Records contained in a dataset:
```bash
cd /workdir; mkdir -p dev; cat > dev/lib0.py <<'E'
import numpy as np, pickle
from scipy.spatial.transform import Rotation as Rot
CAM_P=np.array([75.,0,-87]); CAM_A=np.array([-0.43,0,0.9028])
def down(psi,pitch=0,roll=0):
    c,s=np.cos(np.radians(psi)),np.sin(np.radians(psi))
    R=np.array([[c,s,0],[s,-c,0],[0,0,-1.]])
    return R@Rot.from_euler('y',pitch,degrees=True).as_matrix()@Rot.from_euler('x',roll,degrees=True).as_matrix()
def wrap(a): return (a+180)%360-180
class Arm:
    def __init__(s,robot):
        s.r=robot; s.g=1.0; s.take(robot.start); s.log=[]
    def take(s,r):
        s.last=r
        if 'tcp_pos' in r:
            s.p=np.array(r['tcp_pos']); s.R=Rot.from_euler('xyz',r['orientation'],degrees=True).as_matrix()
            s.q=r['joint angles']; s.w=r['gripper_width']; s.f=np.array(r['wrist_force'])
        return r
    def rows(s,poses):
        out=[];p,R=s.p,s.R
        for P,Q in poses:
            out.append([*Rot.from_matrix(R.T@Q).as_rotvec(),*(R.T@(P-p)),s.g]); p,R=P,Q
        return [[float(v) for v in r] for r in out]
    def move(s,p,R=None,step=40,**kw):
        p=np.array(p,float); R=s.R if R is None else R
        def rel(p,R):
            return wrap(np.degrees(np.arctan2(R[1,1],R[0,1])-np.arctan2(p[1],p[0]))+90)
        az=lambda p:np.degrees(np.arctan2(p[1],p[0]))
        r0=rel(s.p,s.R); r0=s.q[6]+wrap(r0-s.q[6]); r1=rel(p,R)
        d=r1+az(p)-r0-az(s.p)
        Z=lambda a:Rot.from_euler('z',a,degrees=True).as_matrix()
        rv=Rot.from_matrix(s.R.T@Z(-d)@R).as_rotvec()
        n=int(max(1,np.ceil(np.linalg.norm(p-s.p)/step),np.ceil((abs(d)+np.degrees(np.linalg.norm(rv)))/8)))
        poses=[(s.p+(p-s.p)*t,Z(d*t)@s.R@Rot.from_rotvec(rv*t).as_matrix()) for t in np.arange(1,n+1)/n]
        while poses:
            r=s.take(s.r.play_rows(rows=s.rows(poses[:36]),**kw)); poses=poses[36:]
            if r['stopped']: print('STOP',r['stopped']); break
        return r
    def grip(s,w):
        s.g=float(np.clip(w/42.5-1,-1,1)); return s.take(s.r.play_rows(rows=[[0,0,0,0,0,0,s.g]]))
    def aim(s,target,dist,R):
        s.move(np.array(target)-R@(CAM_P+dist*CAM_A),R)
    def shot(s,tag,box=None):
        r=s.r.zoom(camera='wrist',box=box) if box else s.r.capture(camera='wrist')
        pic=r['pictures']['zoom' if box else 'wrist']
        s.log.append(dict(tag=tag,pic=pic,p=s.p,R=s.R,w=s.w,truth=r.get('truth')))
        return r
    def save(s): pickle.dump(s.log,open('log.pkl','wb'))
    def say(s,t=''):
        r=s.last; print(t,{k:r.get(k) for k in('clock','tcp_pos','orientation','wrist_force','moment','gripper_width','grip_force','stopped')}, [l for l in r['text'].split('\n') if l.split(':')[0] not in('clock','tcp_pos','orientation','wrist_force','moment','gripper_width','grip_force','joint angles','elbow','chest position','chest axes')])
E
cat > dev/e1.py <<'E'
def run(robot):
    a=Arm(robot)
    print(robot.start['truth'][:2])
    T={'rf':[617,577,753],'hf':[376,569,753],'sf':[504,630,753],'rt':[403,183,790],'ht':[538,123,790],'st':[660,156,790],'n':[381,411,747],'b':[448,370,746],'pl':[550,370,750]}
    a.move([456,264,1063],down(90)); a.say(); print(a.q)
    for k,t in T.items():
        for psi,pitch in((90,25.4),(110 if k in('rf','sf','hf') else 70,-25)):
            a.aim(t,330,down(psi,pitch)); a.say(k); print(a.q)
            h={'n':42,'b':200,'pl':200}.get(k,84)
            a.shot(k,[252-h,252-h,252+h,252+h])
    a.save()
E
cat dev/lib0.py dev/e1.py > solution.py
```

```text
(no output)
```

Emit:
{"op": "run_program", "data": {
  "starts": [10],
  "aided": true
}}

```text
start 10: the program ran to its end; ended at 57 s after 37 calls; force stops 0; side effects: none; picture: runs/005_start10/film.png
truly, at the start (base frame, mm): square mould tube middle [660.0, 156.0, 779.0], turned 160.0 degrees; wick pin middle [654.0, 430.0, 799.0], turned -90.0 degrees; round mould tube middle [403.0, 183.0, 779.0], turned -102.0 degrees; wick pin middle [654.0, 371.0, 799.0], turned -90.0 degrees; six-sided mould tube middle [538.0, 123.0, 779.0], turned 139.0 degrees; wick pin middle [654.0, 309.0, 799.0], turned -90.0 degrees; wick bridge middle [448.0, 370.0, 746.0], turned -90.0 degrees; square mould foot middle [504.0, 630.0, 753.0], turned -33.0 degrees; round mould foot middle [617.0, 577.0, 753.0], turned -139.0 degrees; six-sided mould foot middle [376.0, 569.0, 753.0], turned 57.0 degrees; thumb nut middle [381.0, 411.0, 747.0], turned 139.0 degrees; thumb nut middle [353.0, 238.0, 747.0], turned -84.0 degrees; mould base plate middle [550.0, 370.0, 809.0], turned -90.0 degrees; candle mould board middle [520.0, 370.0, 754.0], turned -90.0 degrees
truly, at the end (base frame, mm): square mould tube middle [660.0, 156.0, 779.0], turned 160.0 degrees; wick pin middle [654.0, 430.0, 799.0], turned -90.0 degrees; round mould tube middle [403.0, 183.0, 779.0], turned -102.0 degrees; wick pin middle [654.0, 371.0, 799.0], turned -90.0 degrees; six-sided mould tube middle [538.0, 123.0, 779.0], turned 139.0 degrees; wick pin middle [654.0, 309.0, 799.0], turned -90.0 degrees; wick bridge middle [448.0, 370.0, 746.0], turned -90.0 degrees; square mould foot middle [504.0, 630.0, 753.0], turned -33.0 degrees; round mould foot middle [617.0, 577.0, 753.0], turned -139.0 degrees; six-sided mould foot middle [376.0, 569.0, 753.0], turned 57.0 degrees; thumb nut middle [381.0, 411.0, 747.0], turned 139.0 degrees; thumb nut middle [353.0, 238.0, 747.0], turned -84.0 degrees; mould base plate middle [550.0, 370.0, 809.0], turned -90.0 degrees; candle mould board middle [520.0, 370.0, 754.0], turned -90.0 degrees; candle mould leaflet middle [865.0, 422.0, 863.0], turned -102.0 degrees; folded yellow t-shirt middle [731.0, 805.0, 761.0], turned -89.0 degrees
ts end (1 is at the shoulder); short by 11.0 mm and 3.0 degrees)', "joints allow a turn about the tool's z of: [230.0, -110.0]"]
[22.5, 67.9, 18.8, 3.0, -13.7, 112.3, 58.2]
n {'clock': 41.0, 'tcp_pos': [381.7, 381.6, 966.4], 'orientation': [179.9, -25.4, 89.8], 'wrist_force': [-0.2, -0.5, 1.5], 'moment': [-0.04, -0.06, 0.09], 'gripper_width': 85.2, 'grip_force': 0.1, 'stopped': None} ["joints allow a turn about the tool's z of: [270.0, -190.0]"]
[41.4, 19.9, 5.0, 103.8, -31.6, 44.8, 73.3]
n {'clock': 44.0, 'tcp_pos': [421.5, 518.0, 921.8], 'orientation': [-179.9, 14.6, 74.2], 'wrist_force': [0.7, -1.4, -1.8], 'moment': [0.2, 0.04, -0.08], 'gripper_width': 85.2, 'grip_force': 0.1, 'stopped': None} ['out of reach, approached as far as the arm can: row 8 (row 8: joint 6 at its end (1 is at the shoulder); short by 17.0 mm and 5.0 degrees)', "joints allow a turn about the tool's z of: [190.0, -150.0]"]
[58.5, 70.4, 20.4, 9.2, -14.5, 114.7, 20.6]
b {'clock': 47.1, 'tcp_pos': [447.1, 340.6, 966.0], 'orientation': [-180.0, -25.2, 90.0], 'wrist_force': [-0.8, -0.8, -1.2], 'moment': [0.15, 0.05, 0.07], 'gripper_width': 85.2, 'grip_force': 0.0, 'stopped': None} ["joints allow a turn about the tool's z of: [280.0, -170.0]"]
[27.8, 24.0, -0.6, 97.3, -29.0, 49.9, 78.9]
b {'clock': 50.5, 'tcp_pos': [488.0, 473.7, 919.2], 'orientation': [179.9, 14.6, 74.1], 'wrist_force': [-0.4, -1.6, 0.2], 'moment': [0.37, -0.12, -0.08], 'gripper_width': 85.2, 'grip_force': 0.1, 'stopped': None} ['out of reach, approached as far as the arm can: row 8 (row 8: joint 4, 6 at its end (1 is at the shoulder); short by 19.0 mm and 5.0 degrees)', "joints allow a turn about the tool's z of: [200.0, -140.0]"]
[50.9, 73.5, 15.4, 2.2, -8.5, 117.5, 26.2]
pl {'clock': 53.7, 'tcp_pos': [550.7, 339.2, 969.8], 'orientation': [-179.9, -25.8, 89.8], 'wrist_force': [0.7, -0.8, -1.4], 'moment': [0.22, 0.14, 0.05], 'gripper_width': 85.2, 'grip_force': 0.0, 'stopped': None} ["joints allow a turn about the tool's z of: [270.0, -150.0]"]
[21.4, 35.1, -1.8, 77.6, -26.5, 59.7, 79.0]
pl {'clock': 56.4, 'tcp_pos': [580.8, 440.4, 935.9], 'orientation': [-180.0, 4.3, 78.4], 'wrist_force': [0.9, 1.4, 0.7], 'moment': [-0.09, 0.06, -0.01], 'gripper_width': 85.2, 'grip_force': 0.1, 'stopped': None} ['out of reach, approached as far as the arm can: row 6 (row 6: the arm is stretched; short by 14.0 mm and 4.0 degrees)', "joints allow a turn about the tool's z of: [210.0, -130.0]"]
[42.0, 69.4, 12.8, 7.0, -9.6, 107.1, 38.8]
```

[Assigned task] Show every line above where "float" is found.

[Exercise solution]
        return [[float(v) for v in r] for r in out]
        p=np.array(p,float); R=s.R if R is None else R
        s.g=float(np.clip(w/42.5-1,-1,1)); return s.take(s.r.play_rows(rows=[[0,0,0,0,0,0,s.g]]))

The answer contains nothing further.